Só que aí eu conheci a Camila e o Pedro. Em Milão, lembra? Desembarquei na vida de um casal mais jovem do que eu, mas que soma 12 anos de relacionamento. Provavelmente, eles não tenham cruzado com outras tantas paixões pela vida. Mas se encontraram. Um encontro de almas. De "eus", como diria Messiê Loyal. Quando Deus marca presença entre duas pessoas é difícil que forças exteriores sejam capazes de perturbar. Ele tem 1m90cm, ela tem pouco mais de 1m50cm. Ele tem olho claro e um ar bonachão que só. Ela é morena e, como boa baixinha, um tanto enfezada. Ele gosta de salgado. Ela ama doces. Juntos decidiram que gostariam de enfrentar o mundo. Assim o foi. E neste momento, enquanto ela cuida o bolo de cenoura no forno, ele rala o queijo para a lasanha. Em silêncio. Mas com a maior sinergia que já presenciei entre um casal da nossa geração que está há tantos anos compartilhando o mesmo espaço.
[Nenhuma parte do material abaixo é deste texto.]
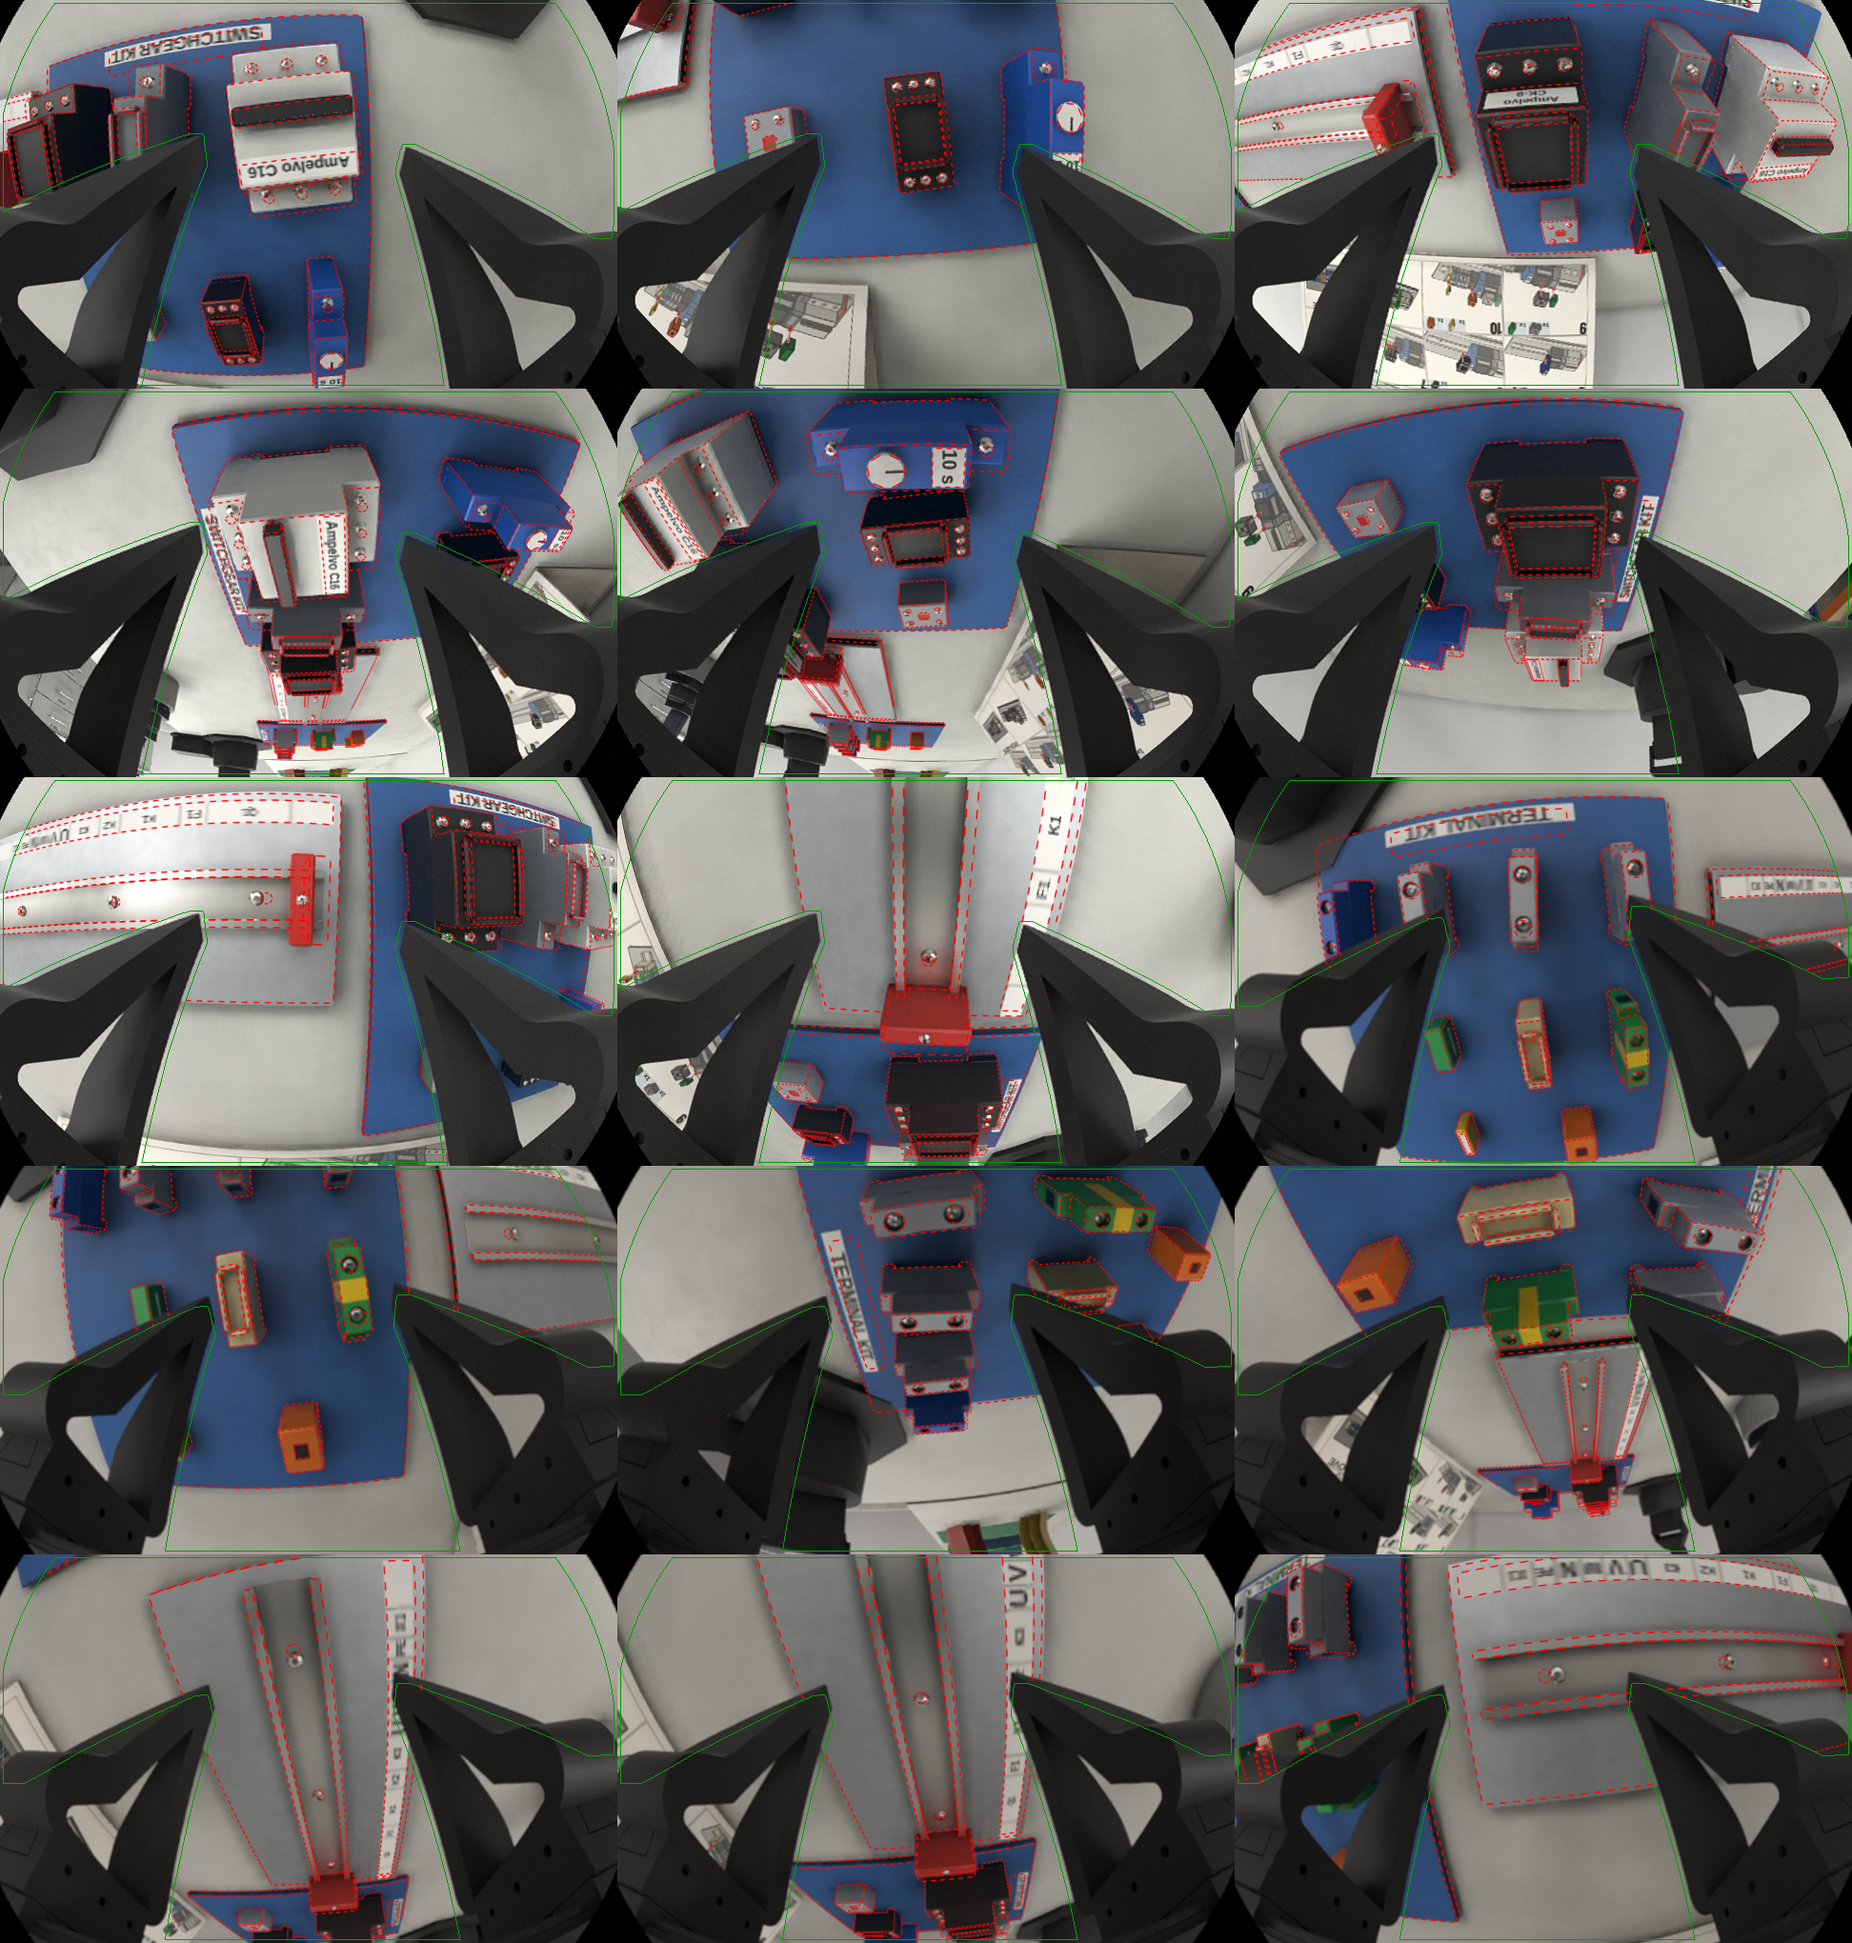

Com quatro dias de ingresso grátis, assisti ao amor da primeira fileira. Vi ele ali. Juro. Quase ao vivo e em cores. Em olhares conectados, cafés preparados, listas de supermercado e histórias relatadas em jogral. Percebi ele ali, pois o dinheiro estava contado, chovia lá fora, a família estava bem longe e o emprego não apareceu tão fácil quanto esperavam. Mas havia cuidado. Carinho oficial e troca de impulsos. Havia tudo o que um podia dar e outro poderia e queria receber. Não captei dúvidas. Encontrei corações calmos que, para mim, é a efetiva serventia do amor. A Camila e o Pedro ainda não têm completa certeza do futuro e nem de como será o retorno ao Brasil, mas já sabem que querem compartilhar uma bancada. Com um lado para salgado. Outro para doce.
Essa vida é mesmo muito louca... eu achando que não veria nada de novo em Milão. Talvez, o amor não seja para mim – e, pare de ser tão clichê, não se lamente por isto, ok? Mas, voltei a acreditar que ele existe.